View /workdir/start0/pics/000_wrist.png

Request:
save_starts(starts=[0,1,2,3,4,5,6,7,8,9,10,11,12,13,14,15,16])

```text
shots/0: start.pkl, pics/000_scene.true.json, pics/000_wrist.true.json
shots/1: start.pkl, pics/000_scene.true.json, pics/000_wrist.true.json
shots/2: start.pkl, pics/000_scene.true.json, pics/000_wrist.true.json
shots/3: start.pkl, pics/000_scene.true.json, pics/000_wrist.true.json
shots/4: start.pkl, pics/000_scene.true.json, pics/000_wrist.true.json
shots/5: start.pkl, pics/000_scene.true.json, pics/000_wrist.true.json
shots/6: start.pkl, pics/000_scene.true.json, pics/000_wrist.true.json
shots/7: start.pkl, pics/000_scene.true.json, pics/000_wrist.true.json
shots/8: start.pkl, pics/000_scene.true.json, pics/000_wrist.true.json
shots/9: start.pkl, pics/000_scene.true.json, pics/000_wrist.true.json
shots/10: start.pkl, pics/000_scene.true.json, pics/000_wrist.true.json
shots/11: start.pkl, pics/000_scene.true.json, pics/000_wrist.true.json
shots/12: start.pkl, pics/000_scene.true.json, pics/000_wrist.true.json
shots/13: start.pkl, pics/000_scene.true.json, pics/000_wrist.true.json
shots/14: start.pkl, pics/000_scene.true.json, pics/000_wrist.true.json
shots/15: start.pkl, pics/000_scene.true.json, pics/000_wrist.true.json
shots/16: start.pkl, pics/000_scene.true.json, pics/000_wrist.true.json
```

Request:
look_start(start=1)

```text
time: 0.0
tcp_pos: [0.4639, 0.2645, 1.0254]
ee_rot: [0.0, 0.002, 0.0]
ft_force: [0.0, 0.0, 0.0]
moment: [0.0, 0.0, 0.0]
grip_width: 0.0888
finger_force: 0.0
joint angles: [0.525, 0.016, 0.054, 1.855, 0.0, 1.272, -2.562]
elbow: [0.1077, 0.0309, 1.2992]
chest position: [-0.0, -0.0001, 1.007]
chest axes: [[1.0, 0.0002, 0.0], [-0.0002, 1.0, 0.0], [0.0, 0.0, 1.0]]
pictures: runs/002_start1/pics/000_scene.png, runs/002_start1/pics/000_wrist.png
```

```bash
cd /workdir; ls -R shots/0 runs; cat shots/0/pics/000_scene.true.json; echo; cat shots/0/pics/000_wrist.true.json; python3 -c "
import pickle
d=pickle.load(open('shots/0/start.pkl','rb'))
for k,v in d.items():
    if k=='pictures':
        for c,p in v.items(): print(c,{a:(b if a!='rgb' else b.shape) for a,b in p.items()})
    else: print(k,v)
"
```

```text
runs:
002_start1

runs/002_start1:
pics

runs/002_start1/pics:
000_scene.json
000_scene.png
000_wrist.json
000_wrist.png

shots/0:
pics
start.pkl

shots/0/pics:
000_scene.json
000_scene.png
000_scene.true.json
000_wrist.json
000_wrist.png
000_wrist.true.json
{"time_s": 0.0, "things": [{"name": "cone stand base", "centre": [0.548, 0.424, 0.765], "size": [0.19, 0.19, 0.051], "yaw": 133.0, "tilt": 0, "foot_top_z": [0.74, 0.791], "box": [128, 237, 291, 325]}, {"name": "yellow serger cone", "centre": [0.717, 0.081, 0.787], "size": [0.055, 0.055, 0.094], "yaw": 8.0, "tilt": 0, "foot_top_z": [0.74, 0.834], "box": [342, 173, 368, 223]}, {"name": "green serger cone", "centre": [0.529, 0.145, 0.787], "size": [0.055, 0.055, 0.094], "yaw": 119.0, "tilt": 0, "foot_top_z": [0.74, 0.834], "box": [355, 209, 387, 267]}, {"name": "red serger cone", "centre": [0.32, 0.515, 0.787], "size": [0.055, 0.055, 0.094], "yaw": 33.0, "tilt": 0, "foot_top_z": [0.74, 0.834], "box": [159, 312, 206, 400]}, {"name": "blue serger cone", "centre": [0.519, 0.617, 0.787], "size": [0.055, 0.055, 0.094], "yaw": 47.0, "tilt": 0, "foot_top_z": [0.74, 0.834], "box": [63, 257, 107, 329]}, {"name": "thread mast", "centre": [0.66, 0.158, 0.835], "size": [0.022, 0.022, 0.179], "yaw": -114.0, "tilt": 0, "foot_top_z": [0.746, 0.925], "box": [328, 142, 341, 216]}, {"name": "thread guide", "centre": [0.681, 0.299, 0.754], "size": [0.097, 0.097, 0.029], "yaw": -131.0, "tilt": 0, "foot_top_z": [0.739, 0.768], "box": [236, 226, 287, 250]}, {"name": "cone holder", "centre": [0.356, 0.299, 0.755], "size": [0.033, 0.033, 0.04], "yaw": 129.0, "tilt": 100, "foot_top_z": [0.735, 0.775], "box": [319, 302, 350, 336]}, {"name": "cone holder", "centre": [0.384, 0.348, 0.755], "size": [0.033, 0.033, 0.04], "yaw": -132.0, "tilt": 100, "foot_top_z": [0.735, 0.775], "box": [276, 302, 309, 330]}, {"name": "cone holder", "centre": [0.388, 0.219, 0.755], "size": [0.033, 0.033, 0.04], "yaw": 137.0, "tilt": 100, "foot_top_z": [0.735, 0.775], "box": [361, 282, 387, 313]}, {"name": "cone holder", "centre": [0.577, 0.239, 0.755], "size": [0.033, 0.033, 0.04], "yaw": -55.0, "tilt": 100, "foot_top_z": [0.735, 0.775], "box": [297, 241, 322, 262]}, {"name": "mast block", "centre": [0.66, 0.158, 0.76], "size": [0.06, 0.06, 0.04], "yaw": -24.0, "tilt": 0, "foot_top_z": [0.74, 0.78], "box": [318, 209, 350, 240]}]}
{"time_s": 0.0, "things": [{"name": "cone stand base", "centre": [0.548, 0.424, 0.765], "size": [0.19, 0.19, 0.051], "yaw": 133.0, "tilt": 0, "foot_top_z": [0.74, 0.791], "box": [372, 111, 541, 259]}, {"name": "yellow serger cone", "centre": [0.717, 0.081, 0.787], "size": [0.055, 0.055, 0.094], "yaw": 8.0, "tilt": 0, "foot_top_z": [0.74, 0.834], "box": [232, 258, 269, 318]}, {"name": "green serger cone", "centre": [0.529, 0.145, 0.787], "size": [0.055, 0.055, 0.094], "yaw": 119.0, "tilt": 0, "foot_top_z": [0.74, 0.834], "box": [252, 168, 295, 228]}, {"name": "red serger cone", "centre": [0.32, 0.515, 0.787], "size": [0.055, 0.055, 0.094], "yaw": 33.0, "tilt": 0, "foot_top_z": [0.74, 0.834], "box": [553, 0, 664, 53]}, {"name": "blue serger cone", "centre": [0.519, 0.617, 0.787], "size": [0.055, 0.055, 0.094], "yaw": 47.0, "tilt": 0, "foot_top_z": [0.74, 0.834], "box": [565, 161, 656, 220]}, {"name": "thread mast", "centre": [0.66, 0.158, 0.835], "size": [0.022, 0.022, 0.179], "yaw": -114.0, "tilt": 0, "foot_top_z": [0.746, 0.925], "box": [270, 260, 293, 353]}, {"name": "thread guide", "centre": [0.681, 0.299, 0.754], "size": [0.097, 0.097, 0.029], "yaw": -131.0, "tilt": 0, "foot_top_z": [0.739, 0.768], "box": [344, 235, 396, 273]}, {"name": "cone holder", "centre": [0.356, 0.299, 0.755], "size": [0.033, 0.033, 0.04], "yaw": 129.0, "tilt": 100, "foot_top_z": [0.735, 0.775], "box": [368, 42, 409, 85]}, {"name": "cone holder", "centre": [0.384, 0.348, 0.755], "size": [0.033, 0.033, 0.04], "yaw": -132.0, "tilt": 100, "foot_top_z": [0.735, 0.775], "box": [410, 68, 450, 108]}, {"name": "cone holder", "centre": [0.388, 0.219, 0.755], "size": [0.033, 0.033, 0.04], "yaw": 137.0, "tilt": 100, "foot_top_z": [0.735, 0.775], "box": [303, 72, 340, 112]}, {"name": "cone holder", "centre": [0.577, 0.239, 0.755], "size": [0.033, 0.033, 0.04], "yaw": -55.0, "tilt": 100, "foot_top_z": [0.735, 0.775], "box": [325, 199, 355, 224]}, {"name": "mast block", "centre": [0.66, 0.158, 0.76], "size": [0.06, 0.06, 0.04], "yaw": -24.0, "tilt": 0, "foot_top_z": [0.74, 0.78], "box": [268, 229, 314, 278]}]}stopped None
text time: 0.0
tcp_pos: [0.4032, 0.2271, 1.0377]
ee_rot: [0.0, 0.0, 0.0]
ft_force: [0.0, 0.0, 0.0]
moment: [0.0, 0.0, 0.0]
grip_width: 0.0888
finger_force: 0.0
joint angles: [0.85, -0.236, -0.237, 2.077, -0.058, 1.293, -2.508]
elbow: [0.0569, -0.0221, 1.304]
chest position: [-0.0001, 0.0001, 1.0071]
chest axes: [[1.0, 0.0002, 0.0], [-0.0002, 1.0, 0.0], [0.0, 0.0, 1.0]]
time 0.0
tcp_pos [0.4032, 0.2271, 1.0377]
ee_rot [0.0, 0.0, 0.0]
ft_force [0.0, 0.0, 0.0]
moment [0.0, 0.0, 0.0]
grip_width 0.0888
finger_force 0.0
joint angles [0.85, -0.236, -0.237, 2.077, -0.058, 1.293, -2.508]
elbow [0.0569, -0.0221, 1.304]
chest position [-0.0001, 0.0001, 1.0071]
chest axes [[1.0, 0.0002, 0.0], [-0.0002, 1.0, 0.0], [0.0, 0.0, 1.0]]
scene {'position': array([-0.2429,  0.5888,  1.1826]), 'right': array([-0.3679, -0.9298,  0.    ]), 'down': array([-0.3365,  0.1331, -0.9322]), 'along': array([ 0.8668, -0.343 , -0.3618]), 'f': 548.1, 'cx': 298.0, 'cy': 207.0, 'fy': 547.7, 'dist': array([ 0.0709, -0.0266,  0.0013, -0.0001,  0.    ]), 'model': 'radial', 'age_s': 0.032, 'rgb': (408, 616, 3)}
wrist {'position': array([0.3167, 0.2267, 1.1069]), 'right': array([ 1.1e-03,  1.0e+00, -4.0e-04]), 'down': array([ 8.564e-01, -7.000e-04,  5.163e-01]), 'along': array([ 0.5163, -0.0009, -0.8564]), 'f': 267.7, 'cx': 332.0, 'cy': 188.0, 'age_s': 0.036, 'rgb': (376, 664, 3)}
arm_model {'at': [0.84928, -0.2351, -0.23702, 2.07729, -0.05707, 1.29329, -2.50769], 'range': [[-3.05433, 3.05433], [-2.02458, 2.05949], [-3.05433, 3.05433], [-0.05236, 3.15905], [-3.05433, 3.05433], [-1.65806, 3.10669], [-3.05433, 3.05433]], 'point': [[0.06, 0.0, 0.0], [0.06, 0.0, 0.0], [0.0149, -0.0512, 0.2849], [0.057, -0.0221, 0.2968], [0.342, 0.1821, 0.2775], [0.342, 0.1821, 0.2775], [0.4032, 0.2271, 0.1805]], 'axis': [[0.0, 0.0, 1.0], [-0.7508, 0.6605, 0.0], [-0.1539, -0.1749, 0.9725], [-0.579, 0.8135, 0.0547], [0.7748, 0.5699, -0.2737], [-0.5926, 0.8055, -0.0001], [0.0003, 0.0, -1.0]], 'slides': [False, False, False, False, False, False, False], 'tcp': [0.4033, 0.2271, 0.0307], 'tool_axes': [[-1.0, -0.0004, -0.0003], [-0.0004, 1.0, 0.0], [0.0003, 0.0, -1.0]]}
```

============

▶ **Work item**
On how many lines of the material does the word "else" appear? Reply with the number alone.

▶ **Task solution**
2